Goldman CEO Lloyd Blankfein announced details of the company's latest hiring plans to employees at a town hall meeting in Salt Lake City Tuesday. The increase would bring Goldman's workforce in the city to 1,600, Blankfein was quoted as saying by a Goldman staffer who was present, Reuters reported. The person asked not to be identified because he was not authorized to speak to the media.

Blankfein, 57, was in Salt Lake City to meet with Herbert and Mayor Ralph Becker, and also to make his first visit to Goldman's downtown office at 222 S. Main St.

Goldman's New York-based spokesman David Wells confirmed Blankfein's visit but could not verify the employment figures because he wasn't at the meeting.

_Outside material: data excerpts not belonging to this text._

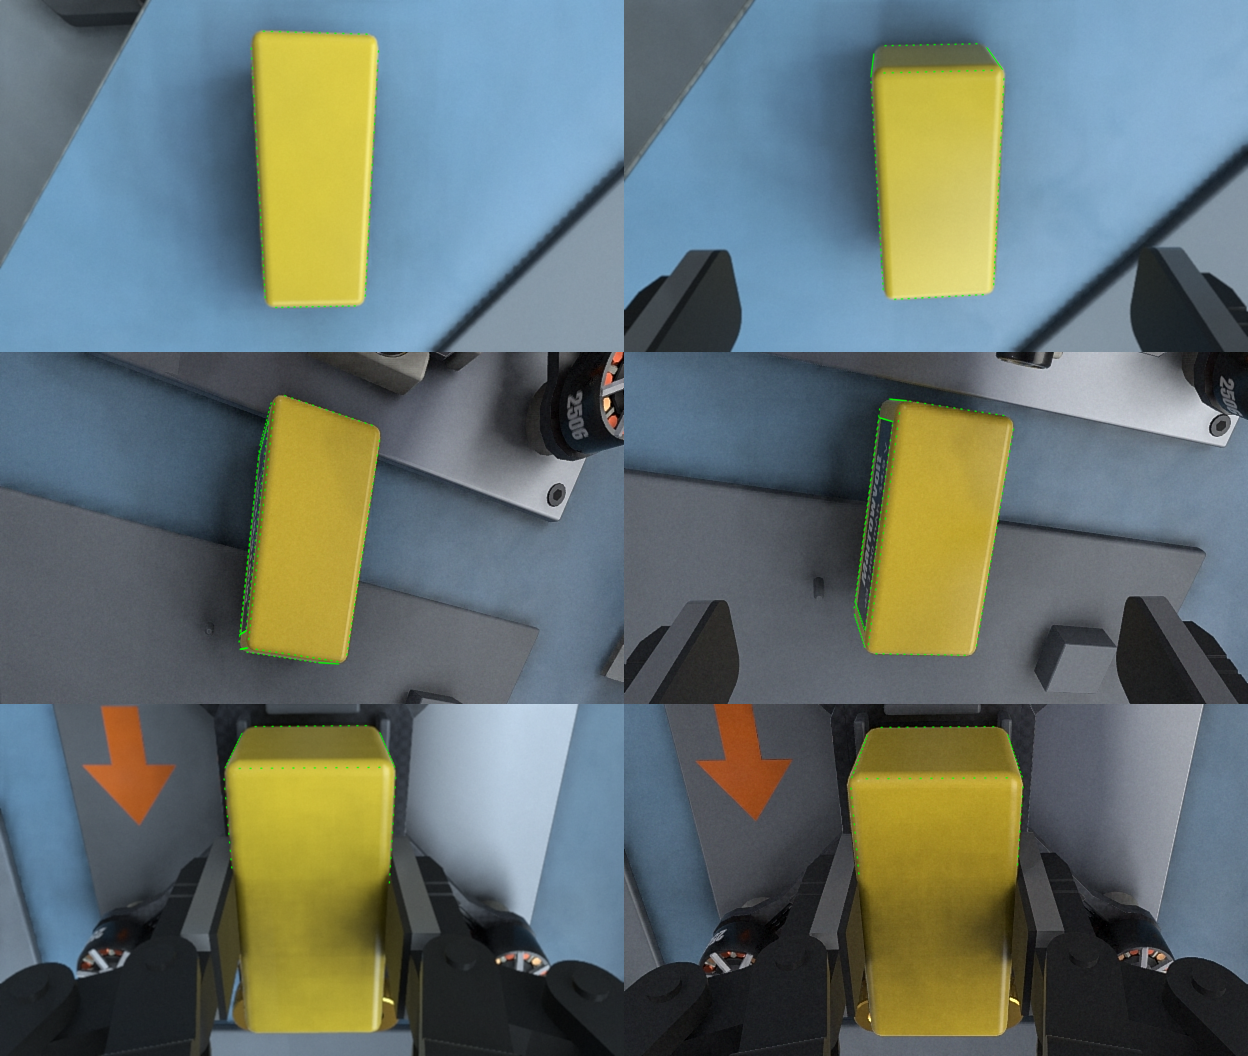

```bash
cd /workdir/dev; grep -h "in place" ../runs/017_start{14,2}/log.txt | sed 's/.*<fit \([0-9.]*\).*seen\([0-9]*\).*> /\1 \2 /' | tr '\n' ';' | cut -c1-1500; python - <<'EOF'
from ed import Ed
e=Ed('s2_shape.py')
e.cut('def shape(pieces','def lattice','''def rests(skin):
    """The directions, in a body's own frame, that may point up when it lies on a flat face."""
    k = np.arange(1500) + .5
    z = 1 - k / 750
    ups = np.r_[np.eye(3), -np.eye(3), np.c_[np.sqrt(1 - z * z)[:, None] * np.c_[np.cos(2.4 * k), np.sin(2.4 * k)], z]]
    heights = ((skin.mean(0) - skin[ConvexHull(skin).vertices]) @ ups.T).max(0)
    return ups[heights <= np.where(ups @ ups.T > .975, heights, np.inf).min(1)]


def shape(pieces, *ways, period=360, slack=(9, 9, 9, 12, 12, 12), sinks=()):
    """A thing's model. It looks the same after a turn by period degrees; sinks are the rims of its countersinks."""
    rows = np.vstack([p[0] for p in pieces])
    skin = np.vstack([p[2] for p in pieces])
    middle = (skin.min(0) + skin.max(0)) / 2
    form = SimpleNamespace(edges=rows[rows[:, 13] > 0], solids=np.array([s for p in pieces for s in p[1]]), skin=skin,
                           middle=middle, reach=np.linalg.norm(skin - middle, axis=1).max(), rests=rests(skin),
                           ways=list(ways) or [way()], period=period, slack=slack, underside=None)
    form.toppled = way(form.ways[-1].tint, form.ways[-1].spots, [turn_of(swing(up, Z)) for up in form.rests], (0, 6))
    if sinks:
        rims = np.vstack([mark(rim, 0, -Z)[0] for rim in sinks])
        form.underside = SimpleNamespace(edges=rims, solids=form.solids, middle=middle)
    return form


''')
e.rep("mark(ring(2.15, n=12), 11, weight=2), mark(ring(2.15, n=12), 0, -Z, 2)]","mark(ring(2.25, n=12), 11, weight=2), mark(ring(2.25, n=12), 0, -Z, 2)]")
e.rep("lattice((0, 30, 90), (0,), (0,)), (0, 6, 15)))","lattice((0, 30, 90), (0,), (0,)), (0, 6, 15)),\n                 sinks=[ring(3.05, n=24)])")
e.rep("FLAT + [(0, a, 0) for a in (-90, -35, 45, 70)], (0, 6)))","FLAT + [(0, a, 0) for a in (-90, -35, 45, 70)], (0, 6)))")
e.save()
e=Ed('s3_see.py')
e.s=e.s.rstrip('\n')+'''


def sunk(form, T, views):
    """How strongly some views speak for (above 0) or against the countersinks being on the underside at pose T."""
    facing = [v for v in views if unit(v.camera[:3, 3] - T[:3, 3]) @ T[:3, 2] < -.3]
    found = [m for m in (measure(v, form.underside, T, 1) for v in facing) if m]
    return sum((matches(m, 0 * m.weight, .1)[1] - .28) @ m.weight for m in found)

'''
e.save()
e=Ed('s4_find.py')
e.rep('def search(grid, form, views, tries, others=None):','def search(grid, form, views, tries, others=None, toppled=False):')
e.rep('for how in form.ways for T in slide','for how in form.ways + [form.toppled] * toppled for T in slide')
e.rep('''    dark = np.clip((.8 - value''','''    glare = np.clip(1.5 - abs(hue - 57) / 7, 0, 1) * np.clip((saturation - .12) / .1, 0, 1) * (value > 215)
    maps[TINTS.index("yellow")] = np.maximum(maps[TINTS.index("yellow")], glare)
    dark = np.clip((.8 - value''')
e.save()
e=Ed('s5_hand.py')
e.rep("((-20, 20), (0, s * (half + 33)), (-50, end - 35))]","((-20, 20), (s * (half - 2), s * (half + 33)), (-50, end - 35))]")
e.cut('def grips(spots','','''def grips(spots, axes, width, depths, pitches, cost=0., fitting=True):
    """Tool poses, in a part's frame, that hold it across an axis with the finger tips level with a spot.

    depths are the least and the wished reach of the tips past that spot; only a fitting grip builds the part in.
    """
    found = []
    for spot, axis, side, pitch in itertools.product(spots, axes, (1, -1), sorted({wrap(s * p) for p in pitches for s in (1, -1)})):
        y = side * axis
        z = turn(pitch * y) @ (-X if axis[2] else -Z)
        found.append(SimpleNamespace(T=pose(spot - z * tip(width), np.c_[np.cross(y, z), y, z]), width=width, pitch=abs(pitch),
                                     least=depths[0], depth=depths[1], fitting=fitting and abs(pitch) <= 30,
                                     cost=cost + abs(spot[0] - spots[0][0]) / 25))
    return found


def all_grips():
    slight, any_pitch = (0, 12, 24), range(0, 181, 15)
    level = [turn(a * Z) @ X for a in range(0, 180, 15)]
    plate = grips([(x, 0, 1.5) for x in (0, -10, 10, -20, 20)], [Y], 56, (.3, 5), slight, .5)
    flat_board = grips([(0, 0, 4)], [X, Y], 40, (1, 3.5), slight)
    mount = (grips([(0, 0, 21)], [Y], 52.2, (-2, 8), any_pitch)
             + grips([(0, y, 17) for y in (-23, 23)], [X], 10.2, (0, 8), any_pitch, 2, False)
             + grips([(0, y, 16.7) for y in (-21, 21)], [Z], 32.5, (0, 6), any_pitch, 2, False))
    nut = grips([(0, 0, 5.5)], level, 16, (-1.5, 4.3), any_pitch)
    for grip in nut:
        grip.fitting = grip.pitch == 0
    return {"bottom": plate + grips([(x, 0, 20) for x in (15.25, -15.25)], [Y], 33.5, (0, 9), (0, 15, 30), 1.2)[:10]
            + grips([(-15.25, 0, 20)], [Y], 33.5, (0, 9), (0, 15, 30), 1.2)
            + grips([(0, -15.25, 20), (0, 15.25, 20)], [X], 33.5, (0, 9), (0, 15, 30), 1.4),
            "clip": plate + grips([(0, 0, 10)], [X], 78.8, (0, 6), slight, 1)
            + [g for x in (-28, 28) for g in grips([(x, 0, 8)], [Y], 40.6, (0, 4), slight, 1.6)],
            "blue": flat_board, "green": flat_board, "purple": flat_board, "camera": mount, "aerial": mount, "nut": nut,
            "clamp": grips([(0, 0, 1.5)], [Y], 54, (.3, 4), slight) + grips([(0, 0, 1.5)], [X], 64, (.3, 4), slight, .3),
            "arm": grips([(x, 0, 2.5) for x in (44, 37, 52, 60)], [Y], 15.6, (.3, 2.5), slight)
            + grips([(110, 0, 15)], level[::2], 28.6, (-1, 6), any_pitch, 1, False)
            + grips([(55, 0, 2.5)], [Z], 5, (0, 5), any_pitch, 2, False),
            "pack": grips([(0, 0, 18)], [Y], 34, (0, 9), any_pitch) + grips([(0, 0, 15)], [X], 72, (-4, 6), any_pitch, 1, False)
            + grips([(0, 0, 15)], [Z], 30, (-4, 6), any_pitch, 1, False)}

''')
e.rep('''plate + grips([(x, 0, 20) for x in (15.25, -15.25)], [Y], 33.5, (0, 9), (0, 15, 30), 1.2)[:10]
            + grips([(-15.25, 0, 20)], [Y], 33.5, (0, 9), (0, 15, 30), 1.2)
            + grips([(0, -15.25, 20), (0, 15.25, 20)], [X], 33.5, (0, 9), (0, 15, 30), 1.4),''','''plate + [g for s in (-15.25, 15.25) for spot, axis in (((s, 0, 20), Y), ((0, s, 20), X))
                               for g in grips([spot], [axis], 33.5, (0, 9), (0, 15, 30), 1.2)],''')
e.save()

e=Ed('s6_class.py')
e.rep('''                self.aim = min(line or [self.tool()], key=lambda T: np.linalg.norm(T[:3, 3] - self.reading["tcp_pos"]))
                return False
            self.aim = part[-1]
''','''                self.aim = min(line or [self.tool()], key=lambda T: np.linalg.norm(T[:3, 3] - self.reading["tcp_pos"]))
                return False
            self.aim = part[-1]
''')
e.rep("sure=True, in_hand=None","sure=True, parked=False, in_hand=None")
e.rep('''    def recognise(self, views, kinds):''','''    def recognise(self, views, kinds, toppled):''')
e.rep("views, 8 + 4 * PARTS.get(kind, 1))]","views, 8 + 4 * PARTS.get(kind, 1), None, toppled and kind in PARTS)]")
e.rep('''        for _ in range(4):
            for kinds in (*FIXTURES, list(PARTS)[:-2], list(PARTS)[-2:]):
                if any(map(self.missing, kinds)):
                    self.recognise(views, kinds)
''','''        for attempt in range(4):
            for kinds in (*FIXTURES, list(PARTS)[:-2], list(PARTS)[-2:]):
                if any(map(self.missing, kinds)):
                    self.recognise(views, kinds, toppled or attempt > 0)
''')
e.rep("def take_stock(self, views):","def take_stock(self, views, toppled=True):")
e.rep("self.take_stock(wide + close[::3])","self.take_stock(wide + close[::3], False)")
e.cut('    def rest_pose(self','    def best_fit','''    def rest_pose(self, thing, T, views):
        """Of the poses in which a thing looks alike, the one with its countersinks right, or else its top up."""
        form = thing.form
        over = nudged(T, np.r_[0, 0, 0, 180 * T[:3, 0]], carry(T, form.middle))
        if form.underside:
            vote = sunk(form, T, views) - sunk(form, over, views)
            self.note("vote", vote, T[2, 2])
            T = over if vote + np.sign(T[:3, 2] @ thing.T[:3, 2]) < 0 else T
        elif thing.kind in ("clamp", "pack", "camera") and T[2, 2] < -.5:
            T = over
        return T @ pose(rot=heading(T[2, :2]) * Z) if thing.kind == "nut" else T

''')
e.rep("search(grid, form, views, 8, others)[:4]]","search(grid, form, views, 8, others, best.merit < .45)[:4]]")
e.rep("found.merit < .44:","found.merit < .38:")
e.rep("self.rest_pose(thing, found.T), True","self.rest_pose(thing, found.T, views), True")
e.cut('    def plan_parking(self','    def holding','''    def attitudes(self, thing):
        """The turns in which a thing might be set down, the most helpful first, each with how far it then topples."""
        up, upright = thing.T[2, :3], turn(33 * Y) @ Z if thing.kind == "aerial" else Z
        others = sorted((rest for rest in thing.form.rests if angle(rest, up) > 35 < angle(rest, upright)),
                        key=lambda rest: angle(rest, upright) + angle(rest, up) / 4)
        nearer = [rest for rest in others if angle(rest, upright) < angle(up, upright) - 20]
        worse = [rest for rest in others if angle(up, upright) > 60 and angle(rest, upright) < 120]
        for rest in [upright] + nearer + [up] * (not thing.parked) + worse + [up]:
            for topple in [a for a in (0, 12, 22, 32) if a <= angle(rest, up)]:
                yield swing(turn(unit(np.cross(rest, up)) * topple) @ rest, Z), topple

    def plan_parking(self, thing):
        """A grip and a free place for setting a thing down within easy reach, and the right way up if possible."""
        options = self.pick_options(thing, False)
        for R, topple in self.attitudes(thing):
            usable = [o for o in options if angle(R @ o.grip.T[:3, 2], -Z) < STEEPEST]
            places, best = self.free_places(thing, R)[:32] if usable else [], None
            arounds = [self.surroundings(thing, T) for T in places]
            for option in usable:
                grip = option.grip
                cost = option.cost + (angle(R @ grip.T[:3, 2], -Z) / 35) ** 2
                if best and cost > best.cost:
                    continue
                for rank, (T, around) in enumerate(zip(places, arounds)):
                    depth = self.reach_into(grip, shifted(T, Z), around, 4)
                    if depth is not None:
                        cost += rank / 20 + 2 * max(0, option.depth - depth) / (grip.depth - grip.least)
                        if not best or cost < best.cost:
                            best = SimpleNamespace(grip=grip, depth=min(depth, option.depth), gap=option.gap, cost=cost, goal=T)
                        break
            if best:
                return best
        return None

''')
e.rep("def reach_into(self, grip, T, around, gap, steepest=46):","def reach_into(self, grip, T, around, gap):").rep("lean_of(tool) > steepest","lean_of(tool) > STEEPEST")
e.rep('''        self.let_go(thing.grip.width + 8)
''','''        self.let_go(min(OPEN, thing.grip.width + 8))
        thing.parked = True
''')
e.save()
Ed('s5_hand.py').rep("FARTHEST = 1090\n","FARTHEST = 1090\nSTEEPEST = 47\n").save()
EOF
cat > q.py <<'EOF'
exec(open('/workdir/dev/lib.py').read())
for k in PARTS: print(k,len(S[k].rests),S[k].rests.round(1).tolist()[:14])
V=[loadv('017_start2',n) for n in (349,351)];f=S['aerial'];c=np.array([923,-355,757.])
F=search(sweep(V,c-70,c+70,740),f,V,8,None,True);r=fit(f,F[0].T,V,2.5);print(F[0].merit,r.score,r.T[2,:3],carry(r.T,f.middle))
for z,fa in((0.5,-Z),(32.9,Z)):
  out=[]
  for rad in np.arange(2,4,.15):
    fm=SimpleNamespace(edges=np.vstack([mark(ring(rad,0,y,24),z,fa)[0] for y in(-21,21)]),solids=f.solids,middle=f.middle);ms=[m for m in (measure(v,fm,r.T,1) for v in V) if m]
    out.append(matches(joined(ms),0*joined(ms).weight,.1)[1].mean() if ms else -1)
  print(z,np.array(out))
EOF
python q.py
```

"We're proud to be a part of the growing and vibrant Utah business community," Wells said.

Goldman first opened a Utah office in 2000, but has been expanding rapidly after being offered multimillion-dollar tax-break deals with the state in 2007 and 2009.

With incentive packages offered in both years, Goldman is set to receive as much as a $47.3 million break over a 20-year period in the form of a tax rebate, according to Michael Sullivan, a spokesman for the Governor's Office of Economic Development.

"They've begun using that incentive. It's [granted] post-performance. They make the moves. They hire employees. They pay a corporate payroll and sales taxes," Sullivan said. "It's proportional to what they invest. The credit is issued every year that they earn it."

In exchange for the incentive, the bank agreed to maintain at least 1,065 employees in Salt Lake City and pay them at least 150 percent of the average local county wage. Many of the new jobs will be assigned to Goldman's investment management business and back-office functions such as accounting, Wells said.

The average Salt Lake County salary is about $65,000 a year, though the state says Goldman pays local employees $80,000 a year, on average. That figure is still a fraction of the $432,001 annual salary the average Goldman worker brought home across its entire operation since 2009. Still, if Goldman's Utah employment rises to 1,600, its annual payroll will be about $128 million.

Salt Lake City is one of the few areas where Goldman has been expanding staff levels recently. Wells would not say whether the company has plans to add more employees in Utah.

"We don't set targets," he said.

The bank cut 2,400 jobs in 2011 as volatile market conditions and new regulations crimped profits. But it has hired hundreds of employees in Utah, where it had about 700 workers before the tax agreements.

Goldman employs 33,300 people worldwide.